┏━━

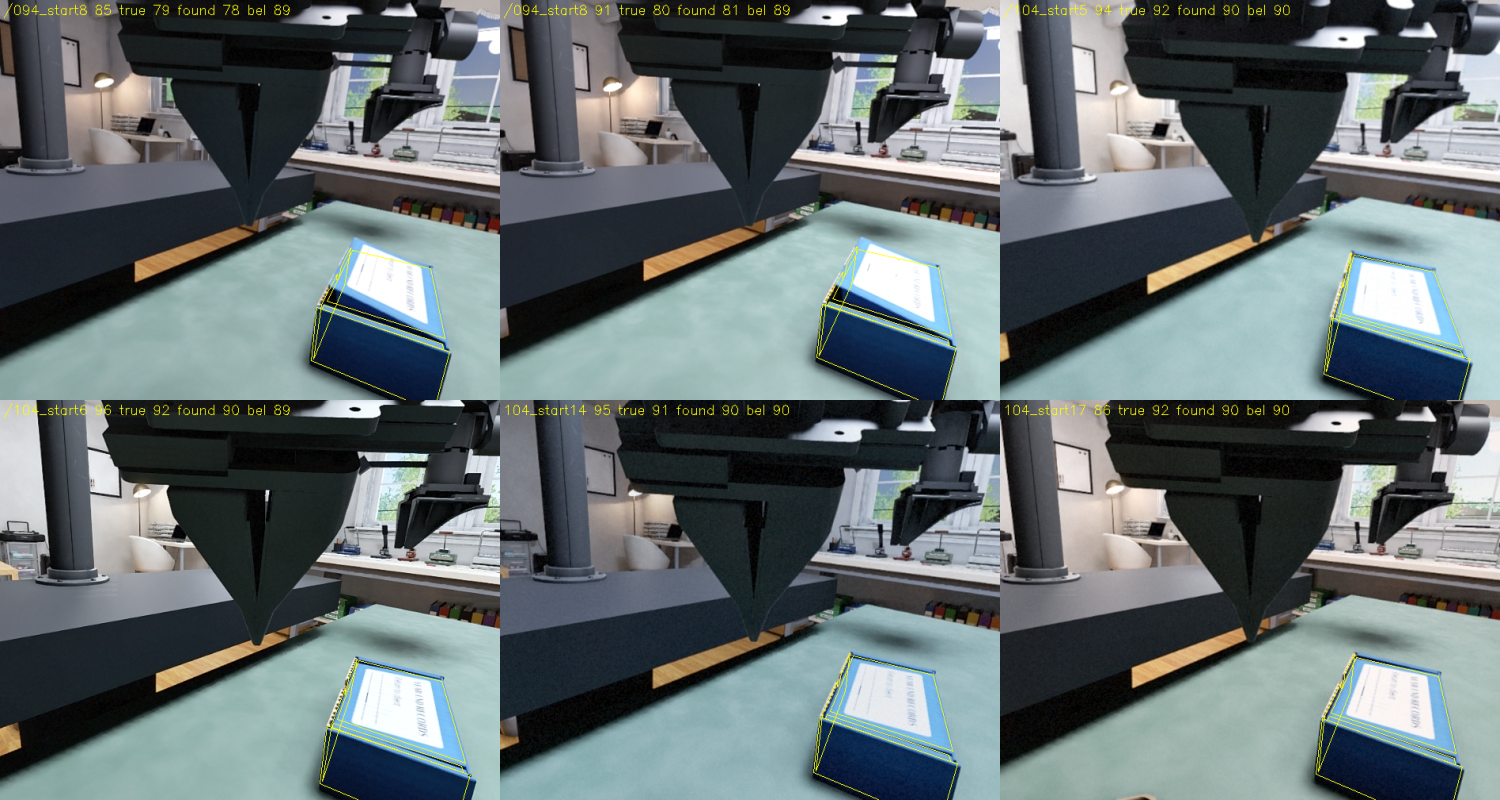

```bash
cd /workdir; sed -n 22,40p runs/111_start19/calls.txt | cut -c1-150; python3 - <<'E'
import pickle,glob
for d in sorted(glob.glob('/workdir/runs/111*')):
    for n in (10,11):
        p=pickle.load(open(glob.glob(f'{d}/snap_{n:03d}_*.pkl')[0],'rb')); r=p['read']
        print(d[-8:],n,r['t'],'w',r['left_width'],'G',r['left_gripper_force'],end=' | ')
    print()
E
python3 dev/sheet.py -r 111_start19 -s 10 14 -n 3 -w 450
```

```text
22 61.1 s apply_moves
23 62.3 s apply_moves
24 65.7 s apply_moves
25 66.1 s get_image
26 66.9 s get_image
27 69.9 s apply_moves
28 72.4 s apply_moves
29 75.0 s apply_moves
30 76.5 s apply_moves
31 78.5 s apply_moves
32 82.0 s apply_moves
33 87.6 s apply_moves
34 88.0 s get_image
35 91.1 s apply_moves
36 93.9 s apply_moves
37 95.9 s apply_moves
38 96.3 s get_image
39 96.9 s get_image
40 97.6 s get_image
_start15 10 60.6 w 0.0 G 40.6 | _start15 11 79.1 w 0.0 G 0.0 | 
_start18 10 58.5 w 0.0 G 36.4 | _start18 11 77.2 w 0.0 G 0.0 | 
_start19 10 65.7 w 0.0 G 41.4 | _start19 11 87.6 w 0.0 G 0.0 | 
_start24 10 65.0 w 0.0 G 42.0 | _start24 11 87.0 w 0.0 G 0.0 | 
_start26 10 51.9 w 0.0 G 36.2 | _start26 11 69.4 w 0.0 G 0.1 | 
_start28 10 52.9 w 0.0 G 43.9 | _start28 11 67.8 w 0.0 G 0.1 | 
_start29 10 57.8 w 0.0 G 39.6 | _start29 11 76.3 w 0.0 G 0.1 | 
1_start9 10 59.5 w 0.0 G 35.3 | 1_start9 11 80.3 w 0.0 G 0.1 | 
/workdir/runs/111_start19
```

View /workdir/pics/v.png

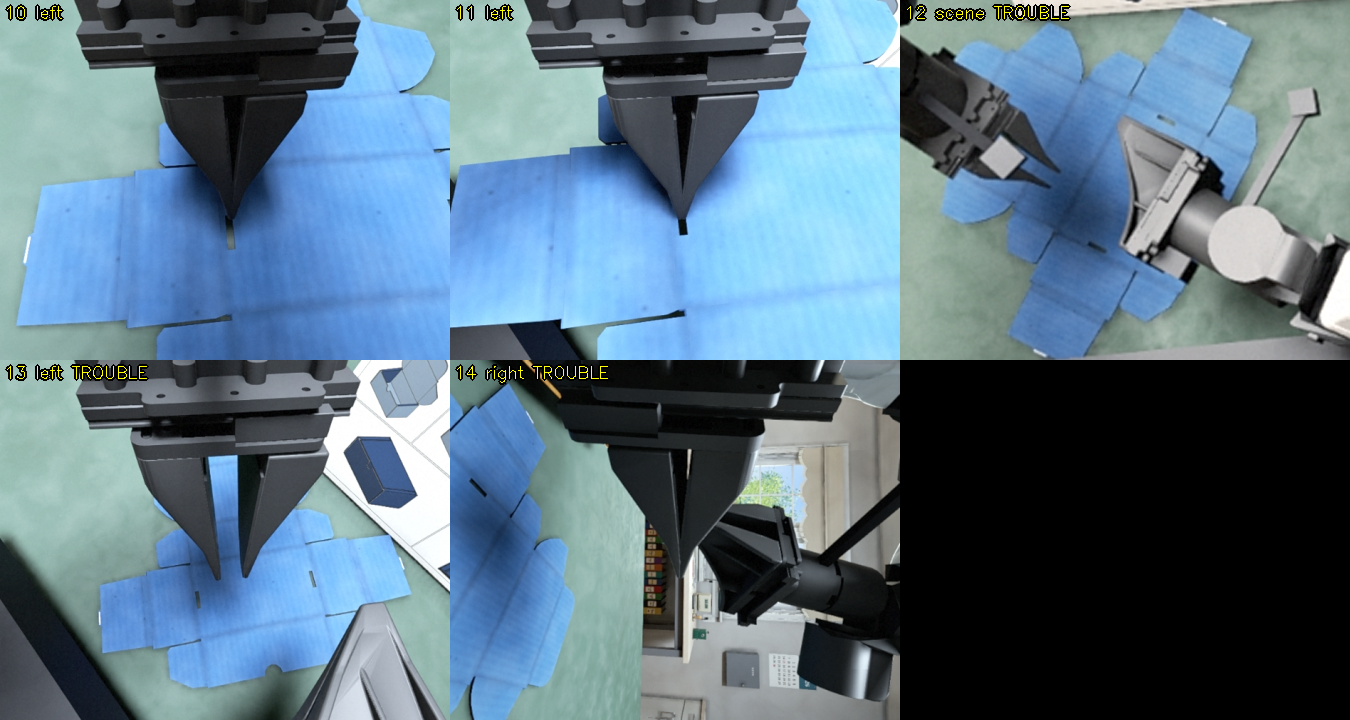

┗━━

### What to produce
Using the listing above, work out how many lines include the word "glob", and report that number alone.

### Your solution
3